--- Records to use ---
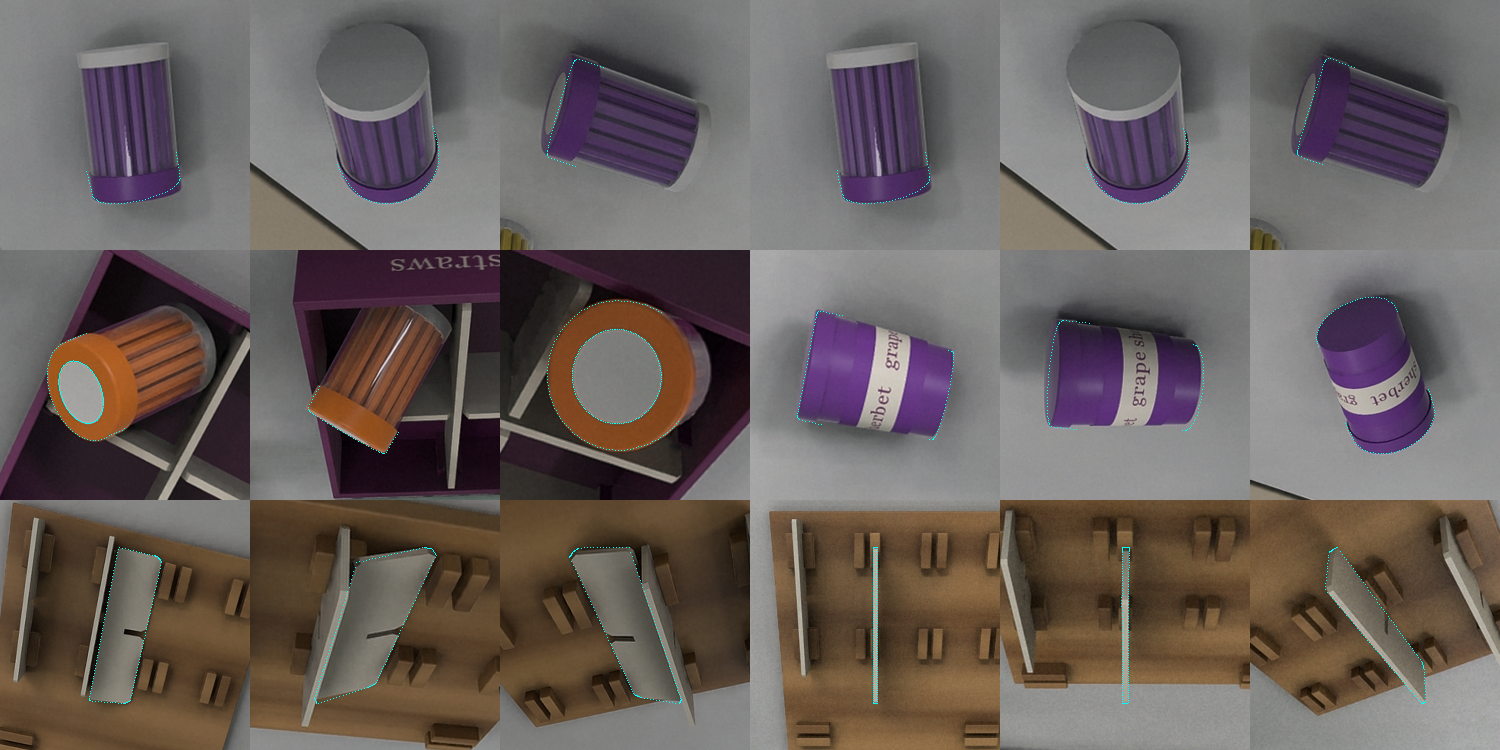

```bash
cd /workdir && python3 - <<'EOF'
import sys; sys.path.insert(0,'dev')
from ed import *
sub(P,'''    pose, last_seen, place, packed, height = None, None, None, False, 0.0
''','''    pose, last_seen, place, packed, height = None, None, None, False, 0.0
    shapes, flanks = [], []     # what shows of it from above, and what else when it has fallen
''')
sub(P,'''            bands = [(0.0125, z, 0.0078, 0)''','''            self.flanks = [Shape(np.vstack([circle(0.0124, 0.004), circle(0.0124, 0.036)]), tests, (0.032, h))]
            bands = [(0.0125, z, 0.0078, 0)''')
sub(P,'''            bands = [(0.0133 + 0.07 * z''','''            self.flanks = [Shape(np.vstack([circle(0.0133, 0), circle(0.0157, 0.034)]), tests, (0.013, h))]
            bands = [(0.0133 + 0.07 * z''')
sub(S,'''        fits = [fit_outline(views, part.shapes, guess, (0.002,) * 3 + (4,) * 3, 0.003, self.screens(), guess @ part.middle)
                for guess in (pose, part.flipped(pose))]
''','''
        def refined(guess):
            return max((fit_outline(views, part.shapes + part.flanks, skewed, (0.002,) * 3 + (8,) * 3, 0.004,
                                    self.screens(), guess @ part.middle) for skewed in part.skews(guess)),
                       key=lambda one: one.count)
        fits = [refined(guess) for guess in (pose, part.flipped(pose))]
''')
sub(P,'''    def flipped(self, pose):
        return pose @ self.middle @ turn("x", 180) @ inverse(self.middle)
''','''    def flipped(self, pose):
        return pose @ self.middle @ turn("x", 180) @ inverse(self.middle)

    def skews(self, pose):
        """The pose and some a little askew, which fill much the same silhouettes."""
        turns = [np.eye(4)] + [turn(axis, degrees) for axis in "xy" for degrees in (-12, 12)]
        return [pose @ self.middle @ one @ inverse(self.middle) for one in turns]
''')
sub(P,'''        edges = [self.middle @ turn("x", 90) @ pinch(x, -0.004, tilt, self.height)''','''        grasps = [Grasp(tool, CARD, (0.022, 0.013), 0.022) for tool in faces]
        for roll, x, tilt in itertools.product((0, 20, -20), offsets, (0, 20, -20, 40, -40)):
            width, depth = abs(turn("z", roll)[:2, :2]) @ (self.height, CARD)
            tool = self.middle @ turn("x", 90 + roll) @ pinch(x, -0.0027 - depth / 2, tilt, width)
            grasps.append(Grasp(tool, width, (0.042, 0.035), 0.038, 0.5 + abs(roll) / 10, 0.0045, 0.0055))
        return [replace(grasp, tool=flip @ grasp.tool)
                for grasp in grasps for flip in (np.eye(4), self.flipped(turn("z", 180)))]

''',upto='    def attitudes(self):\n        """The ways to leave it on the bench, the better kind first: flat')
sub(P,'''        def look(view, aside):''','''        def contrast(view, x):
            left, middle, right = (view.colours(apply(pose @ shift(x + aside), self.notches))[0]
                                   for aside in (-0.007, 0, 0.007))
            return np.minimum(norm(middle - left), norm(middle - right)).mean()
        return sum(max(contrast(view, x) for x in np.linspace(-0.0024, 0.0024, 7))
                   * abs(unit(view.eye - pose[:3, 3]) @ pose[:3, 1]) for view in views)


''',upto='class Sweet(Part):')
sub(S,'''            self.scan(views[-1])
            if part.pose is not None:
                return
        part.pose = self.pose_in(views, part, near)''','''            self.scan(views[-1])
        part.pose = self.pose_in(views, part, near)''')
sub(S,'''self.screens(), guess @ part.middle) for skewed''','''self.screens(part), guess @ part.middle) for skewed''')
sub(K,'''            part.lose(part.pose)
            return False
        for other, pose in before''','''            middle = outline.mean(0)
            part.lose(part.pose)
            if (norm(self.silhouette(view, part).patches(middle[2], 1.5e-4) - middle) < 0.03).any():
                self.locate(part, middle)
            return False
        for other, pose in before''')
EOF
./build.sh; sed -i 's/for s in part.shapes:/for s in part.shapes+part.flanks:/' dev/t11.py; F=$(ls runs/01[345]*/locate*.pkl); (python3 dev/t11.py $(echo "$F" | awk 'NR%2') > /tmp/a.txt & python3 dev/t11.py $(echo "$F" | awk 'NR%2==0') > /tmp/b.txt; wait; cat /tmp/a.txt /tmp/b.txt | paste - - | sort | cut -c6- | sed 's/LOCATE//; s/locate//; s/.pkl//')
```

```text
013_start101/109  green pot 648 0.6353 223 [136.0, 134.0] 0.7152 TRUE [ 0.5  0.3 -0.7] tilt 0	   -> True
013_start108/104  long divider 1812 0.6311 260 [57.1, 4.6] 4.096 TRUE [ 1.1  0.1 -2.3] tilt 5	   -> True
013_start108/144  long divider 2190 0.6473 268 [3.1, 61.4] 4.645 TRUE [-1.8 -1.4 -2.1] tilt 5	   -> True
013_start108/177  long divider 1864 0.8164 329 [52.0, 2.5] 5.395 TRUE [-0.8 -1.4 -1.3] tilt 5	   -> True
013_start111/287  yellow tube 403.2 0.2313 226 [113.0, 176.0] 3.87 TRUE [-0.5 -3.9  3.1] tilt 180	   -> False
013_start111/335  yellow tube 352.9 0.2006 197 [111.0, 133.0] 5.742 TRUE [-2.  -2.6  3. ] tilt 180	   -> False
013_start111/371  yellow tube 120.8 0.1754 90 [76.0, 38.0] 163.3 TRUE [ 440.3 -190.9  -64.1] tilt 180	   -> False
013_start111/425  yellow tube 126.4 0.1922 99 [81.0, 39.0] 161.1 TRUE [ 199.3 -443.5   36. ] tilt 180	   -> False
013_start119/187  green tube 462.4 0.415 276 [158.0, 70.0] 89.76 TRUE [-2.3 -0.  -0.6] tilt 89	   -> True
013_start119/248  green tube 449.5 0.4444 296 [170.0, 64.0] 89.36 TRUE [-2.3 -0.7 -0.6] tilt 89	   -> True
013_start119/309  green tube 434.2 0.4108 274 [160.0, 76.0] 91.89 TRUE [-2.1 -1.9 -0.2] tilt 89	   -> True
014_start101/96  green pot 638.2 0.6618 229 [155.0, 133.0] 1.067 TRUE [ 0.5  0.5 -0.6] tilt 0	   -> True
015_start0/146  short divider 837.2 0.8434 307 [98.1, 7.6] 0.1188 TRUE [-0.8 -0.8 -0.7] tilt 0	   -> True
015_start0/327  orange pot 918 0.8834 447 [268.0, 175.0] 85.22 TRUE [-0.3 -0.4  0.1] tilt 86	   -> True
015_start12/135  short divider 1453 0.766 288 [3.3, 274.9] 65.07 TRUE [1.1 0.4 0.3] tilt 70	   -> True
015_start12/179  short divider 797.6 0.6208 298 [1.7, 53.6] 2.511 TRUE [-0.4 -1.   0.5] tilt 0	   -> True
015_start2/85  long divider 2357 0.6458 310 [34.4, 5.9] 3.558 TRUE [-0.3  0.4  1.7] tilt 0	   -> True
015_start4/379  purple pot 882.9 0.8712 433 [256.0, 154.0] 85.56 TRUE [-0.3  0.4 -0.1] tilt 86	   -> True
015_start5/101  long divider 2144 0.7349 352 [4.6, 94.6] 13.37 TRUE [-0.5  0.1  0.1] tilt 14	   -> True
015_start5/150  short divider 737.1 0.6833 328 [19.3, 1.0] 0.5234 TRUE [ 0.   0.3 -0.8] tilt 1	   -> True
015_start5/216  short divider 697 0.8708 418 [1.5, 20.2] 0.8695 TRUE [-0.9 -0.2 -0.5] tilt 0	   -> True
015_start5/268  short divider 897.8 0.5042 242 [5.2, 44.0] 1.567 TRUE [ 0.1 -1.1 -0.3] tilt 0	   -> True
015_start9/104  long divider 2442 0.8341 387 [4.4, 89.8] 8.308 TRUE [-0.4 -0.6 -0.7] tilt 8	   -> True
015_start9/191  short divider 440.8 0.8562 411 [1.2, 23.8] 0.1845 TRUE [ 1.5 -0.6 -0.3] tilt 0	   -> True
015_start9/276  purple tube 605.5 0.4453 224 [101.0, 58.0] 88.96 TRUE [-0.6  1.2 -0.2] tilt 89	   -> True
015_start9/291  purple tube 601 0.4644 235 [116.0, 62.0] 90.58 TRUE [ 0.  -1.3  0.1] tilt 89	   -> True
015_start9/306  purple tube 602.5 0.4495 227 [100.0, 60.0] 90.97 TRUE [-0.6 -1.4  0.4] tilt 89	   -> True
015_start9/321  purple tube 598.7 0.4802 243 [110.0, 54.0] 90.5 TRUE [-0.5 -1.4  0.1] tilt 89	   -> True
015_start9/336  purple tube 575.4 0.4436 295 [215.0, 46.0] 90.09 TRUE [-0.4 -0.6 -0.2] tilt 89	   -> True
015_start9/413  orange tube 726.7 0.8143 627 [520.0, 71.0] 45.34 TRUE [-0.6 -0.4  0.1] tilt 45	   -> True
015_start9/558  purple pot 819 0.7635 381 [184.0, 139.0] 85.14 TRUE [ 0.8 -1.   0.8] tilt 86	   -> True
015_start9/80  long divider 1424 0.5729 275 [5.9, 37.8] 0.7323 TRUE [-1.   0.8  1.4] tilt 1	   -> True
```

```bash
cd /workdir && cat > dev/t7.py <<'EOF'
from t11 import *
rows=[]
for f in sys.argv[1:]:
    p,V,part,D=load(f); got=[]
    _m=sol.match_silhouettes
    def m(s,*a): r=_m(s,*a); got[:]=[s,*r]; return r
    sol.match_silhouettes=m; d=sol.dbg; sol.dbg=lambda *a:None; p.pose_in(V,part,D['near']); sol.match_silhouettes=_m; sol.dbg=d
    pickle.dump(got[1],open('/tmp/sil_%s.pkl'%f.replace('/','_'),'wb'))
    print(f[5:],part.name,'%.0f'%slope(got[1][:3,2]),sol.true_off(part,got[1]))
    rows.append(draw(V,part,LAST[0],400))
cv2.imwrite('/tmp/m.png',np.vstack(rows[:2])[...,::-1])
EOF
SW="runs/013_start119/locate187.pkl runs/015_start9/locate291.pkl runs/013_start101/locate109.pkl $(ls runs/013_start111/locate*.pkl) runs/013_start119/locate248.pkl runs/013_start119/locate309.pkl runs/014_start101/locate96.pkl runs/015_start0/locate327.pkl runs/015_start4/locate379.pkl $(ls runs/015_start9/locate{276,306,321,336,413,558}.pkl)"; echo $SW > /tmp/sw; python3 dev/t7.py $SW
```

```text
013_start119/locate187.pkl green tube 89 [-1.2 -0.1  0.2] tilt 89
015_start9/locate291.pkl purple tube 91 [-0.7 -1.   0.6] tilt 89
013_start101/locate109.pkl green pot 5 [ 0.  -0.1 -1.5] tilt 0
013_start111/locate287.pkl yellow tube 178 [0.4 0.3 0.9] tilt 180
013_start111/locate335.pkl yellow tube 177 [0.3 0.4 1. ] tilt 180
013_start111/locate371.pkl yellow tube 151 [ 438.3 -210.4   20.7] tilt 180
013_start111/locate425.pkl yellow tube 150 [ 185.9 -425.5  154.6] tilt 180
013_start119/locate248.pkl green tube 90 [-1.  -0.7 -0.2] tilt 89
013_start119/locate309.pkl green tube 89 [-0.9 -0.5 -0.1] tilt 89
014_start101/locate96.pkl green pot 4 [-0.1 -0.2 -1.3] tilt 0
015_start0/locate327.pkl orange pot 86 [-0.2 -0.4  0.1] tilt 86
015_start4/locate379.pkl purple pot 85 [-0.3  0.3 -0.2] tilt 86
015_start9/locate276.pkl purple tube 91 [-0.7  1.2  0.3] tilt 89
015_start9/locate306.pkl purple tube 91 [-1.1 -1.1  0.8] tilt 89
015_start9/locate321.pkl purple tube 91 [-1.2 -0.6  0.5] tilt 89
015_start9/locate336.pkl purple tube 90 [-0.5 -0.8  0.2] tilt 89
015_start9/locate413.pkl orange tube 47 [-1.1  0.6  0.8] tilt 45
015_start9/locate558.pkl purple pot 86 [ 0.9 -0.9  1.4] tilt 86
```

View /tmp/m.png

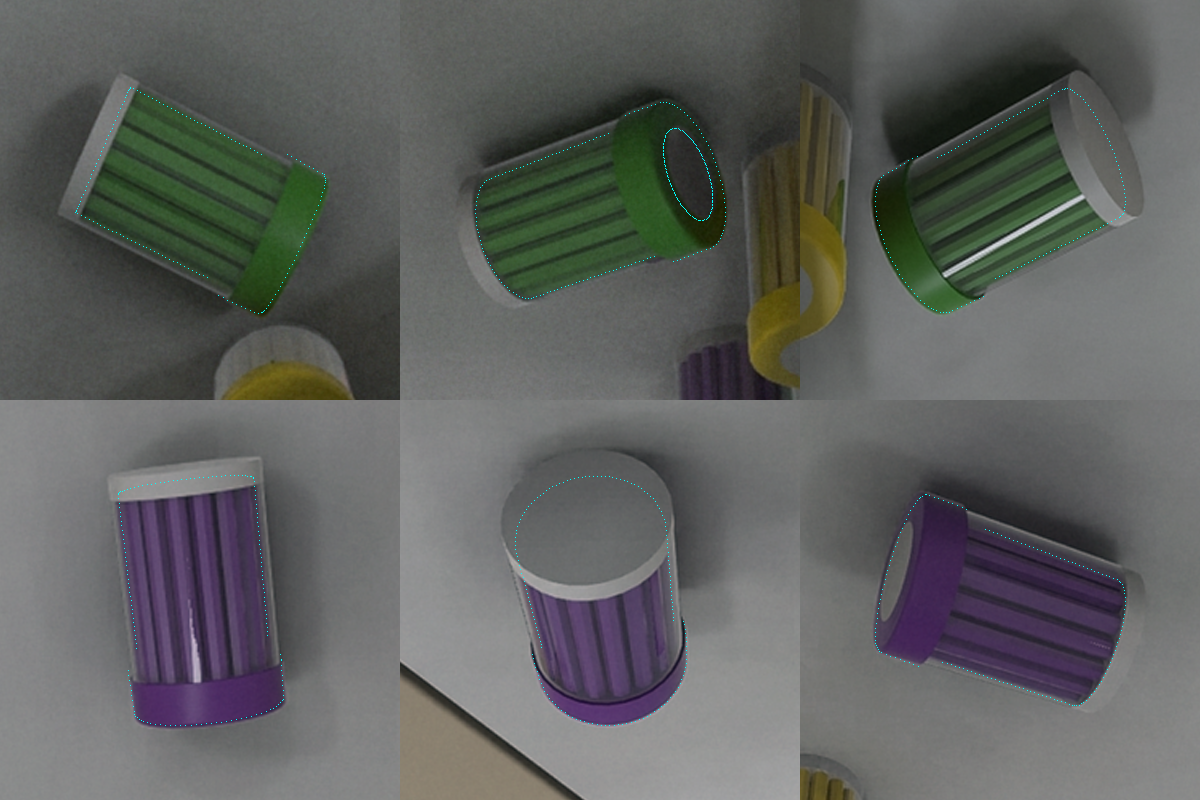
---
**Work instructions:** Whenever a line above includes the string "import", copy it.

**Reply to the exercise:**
import sys; sys.path.insert(0,'dev')
from ed import *
from t11 import *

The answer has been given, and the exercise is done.